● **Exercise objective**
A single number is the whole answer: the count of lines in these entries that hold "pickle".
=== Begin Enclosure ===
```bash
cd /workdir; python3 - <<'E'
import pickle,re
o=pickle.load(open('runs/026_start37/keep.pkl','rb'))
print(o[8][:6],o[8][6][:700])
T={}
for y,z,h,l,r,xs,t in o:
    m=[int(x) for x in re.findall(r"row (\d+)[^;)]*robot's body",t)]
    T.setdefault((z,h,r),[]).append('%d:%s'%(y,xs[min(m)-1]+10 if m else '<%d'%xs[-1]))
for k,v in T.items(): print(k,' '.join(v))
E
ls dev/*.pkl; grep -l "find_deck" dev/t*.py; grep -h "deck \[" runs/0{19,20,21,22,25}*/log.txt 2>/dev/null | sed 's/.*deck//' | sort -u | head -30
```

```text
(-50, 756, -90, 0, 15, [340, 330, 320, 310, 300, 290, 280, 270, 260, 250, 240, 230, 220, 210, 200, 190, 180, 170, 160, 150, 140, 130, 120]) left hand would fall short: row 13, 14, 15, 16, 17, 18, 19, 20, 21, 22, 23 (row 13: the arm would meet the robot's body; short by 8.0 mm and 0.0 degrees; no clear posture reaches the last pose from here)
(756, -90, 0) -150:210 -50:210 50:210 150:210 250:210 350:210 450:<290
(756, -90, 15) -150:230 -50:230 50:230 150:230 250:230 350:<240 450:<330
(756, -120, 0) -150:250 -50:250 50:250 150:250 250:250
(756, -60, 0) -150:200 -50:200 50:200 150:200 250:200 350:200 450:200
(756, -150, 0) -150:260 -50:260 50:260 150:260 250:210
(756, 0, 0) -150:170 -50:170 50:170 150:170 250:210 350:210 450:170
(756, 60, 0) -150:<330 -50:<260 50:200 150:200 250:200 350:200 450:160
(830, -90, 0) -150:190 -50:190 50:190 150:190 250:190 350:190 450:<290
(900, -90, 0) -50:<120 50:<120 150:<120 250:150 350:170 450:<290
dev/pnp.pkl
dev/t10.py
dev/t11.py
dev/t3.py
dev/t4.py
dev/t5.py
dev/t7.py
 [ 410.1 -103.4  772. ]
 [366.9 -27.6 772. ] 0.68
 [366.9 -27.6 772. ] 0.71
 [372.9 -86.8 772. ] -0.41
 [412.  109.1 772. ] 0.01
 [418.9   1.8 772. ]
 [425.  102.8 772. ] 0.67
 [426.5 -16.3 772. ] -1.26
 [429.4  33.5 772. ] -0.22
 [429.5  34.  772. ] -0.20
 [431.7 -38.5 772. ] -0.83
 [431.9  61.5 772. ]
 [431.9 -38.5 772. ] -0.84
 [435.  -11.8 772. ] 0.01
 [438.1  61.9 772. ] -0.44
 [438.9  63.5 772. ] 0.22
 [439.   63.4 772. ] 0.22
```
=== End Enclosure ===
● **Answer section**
2